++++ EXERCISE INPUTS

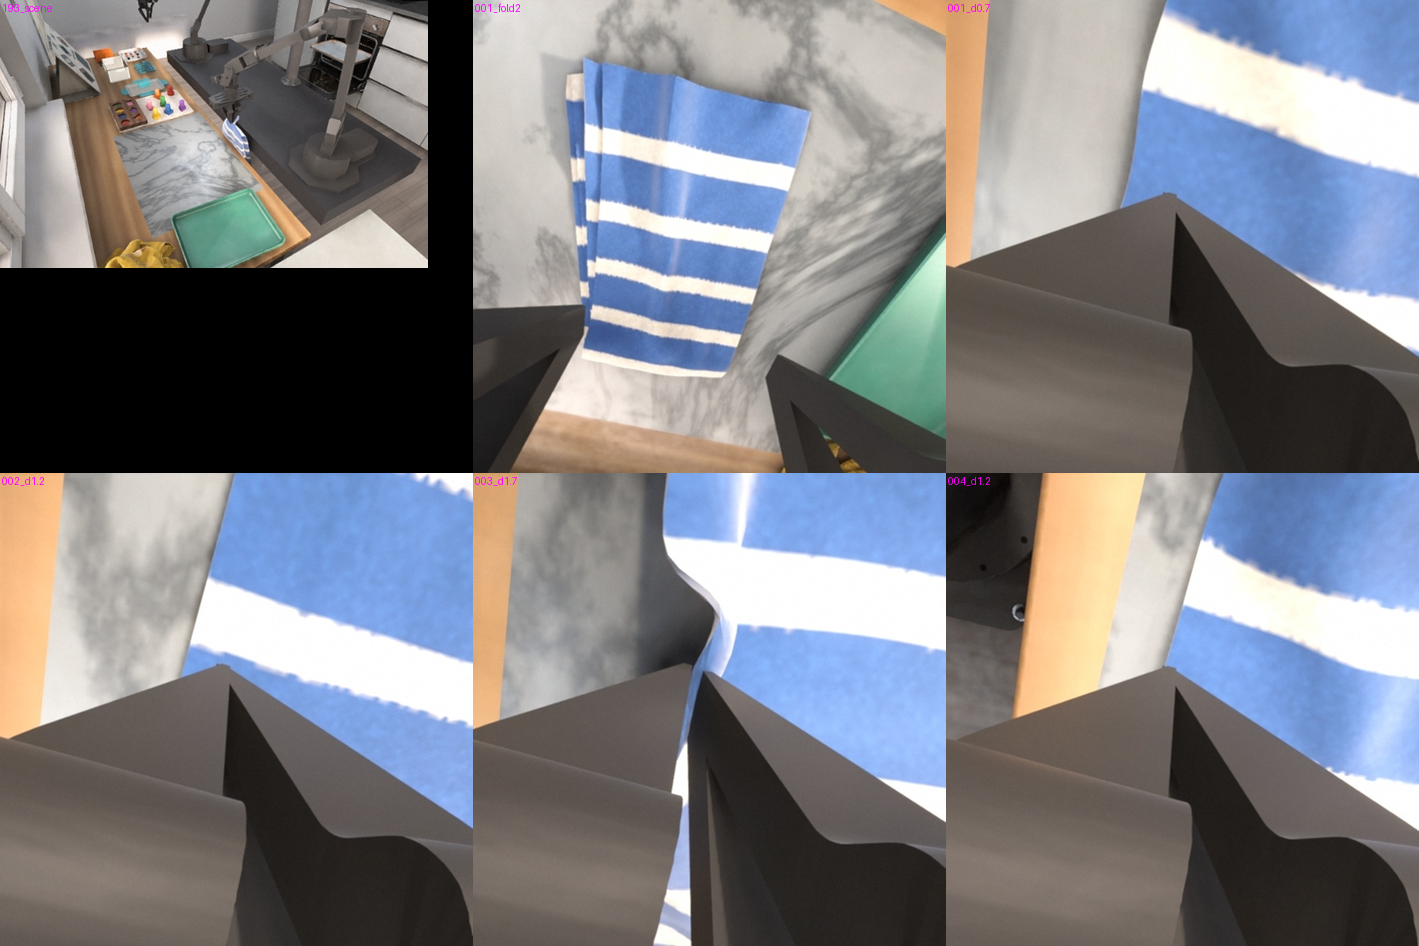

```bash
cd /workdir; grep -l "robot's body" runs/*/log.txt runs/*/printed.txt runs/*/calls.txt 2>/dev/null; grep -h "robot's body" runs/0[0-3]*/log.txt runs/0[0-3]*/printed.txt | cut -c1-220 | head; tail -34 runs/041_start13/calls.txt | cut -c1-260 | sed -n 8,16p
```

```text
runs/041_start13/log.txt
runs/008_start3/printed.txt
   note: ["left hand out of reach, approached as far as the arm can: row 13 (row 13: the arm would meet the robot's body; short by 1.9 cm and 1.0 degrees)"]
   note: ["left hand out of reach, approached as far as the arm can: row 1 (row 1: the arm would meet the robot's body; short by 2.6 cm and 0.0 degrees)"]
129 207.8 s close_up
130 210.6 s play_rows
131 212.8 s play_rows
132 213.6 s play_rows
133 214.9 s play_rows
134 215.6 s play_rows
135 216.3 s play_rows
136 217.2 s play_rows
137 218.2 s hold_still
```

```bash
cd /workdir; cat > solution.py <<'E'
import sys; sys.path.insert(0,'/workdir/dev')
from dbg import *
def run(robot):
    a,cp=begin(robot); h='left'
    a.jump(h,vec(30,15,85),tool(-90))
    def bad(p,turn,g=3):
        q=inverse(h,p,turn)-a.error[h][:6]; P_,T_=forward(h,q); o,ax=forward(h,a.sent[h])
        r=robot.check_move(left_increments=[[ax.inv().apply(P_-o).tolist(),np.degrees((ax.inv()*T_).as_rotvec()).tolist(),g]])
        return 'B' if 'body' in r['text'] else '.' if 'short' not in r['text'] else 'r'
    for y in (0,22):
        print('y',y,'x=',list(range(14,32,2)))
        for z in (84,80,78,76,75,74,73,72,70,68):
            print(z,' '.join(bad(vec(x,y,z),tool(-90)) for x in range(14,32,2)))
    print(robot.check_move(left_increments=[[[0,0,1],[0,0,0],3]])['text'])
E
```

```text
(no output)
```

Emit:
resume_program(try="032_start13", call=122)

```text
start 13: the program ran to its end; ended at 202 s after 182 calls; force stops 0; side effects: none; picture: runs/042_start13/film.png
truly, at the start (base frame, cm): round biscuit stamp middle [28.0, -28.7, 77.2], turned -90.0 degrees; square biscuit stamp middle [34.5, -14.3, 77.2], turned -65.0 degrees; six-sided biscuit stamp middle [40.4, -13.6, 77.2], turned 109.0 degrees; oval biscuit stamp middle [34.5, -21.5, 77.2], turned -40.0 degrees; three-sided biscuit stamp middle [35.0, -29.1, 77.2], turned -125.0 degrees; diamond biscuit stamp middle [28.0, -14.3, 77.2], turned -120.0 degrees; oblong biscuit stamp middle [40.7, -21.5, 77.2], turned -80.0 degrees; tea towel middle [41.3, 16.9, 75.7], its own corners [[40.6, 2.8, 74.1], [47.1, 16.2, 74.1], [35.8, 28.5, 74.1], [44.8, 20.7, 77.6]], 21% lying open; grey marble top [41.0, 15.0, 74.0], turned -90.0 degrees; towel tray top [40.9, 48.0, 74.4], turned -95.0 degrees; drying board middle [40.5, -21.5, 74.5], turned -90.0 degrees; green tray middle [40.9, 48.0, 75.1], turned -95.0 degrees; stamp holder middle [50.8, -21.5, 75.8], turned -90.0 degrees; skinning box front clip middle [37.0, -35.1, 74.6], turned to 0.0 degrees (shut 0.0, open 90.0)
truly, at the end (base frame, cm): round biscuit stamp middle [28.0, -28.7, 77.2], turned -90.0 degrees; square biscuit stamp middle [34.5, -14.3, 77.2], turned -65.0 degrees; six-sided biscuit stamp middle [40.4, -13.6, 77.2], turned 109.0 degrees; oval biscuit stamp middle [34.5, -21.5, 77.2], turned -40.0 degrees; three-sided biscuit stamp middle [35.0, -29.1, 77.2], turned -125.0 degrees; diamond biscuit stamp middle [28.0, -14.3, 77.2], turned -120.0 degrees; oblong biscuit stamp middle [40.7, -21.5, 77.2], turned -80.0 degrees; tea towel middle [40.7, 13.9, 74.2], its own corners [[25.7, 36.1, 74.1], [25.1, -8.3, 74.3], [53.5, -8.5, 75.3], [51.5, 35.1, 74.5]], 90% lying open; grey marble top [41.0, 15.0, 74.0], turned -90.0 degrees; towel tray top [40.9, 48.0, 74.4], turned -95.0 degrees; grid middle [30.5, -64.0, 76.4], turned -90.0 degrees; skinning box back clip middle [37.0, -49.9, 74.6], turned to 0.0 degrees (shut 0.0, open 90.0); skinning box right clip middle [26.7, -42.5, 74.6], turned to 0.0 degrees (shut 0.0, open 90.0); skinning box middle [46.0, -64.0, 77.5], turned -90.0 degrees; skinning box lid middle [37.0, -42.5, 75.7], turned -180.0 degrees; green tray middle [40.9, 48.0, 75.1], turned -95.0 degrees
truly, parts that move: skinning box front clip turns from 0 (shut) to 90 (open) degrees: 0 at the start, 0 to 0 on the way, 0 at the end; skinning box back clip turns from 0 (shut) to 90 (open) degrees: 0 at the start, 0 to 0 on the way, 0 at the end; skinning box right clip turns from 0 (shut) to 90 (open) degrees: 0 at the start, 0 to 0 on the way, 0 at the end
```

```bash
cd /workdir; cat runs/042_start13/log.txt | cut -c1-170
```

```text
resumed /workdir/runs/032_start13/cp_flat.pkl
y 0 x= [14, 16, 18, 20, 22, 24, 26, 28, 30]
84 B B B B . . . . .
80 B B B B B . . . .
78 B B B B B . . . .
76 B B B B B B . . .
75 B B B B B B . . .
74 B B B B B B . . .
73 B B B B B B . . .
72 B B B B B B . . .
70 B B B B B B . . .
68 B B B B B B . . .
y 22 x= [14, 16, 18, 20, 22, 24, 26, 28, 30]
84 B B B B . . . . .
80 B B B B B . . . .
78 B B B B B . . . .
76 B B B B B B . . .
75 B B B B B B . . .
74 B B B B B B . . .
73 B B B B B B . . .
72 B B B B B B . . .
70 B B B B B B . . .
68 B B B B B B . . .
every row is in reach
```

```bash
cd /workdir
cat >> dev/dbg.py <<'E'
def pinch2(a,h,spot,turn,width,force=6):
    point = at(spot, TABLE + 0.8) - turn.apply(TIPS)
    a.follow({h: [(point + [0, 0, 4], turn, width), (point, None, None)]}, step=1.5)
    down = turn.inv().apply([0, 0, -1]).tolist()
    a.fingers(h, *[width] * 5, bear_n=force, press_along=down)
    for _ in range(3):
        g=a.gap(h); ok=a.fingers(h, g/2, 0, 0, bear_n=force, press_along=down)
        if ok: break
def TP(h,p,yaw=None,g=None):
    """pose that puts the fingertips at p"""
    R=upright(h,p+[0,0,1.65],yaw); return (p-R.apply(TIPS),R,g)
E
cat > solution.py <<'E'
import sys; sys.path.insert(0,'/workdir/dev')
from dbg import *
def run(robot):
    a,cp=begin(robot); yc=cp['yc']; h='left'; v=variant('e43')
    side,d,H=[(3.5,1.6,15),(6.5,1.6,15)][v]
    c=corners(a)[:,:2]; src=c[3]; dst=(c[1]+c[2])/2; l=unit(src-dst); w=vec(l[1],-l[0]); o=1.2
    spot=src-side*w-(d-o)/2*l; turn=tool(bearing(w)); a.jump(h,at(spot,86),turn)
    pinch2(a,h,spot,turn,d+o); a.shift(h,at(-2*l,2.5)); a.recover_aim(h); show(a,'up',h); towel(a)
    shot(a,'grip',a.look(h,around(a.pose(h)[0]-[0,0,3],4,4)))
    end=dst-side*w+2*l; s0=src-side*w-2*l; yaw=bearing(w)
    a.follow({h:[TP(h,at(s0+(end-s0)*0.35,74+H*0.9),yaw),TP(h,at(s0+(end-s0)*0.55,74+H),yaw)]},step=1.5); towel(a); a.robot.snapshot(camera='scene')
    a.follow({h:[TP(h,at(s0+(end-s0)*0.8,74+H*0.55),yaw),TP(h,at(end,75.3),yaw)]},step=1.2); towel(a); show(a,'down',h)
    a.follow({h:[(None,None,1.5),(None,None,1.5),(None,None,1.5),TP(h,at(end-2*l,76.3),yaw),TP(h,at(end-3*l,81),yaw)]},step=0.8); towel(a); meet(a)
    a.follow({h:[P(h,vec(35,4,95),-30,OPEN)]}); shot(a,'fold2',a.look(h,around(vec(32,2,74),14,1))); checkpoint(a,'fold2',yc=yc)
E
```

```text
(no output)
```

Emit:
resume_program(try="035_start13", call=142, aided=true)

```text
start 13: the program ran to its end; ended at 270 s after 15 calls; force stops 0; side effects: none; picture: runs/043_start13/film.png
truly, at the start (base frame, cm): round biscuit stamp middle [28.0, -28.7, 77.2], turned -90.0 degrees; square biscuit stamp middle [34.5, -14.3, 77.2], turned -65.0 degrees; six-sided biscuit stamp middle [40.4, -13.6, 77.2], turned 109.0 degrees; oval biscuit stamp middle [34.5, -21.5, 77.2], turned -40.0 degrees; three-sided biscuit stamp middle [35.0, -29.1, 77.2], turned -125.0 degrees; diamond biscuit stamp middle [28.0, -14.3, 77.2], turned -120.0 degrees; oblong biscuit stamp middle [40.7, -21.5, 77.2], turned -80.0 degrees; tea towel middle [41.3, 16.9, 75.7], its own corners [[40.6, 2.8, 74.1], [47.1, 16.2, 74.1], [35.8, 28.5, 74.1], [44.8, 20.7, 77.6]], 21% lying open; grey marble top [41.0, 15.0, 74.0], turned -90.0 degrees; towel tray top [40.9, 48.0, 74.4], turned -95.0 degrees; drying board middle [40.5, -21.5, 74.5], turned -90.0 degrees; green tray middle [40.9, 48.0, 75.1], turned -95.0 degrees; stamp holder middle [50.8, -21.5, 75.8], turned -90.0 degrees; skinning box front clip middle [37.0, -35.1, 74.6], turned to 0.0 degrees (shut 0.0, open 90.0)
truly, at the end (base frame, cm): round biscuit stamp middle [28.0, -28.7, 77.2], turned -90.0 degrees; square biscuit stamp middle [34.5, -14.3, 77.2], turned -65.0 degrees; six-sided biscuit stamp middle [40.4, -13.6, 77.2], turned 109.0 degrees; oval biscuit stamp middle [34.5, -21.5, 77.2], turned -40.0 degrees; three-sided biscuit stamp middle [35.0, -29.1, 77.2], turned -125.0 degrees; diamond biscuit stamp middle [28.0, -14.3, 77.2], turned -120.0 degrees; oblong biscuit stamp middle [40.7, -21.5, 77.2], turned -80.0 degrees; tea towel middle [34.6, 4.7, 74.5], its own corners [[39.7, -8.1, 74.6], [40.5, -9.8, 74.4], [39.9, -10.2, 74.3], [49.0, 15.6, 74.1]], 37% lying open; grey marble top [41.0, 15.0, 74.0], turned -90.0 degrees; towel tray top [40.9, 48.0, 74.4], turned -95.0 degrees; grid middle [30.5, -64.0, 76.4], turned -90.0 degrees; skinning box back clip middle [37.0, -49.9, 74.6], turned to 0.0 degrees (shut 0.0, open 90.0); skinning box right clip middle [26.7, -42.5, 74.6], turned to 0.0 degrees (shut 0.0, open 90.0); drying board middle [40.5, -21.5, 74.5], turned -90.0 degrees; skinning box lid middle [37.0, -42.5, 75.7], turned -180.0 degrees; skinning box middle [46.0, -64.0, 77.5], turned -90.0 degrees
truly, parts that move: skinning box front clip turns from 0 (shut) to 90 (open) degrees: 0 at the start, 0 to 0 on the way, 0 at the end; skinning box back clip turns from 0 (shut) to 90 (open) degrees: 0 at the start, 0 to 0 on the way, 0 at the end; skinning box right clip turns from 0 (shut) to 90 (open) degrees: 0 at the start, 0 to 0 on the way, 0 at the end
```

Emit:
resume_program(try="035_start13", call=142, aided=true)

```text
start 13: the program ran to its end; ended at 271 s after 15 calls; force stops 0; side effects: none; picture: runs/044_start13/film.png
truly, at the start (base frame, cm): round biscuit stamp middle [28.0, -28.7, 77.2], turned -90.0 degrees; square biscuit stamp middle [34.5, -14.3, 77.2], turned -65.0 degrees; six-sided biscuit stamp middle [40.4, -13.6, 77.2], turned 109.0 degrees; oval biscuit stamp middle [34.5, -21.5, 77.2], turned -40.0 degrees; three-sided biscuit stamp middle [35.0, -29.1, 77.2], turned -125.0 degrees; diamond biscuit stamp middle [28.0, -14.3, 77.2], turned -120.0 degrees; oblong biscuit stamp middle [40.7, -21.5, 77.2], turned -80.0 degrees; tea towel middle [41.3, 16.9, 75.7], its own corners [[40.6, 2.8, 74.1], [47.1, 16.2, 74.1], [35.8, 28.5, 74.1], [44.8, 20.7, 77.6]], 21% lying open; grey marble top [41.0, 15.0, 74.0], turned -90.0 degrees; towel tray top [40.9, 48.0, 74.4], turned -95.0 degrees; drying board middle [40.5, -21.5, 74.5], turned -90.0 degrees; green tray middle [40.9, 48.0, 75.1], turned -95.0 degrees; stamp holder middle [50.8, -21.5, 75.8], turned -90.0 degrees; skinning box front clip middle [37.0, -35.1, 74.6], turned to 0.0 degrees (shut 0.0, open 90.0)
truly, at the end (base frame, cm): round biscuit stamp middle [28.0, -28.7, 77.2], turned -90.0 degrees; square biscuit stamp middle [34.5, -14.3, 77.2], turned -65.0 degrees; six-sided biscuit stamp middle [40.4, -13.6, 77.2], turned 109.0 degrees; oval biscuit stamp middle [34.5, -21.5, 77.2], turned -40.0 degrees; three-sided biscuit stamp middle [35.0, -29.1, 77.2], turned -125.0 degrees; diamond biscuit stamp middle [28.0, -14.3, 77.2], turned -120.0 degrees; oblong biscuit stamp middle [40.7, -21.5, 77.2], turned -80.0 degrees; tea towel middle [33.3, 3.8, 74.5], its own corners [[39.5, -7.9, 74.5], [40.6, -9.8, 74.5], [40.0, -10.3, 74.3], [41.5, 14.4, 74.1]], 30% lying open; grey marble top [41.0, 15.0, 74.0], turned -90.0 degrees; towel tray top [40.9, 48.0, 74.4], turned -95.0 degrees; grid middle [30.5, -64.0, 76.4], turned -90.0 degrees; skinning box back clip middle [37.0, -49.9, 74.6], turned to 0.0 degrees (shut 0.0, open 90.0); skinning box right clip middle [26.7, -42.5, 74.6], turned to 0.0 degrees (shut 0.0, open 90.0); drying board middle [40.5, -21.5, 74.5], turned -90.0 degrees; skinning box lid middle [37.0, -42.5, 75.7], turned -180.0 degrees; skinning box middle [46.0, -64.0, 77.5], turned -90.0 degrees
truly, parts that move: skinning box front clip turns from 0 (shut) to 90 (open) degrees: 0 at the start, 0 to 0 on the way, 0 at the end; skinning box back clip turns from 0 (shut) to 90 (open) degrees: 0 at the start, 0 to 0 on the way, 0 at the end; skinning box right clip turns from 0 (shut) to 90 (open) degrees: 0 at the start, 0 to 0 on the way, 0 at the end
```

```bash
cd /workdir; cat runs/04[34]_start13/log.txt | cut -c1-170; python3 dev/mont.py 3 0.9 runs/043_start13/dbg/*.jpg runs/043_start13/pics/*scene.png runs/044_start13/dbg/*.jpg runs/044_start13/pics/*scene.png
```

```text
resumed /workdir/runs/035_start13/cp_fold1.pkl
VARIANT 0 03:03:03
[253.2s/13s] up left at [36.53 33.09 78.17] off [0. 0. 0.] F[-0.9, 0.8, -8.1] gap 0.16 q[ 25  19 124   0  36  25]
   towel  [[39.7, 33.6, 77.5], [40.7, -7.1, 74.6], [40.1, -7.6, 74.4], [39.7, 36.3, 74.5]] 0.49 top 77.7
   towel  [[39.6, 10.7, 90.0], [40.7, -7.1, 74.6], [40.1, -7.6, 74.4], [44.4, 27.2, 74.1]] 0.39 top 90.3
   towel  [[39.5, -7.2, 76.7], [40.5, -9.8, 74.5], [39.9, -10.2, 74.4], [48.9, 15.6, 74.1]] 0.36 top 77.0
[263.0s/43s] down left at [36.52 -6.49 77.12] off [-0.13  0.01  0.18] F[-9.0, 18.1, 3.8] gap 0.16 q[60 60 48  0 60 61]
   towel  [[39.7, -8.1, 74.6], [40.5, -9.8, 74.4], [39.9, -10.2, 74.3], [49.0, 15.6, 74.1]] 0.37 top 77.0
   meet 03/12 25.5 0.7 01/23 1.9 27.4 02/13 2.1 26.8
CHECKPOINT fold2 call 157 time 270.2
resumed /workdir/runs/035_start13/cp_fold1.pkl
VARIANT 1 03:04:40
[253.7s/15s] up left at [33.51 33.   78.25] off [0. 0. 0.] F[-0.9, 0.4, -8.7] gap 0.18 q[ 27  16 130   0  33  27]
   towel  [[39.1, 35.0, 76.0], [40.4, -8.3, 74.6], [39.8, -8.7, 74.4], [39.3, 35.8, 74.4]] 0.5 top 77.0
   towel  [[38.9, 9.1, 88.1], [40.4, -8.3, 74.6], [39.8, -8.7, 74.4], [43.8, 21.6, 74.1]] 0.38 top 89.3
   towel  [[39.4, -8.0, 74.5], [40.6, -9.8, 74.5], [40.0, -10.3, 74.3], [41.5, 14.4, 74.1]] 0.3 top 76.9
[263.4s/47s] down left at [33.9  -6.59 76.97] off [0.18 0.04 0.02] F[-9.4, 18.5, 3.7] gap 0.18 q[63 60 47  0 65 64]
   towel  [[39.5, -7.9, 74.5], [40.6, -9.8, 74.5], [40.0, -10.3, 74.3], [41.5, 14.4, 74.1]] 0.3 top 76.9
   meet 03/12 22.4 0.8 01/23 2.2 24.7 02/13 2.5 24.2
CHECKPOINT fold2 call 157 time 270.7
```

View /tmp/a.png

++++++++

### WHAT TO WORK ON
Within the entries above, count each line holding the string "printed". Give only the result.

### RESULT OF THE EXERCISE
2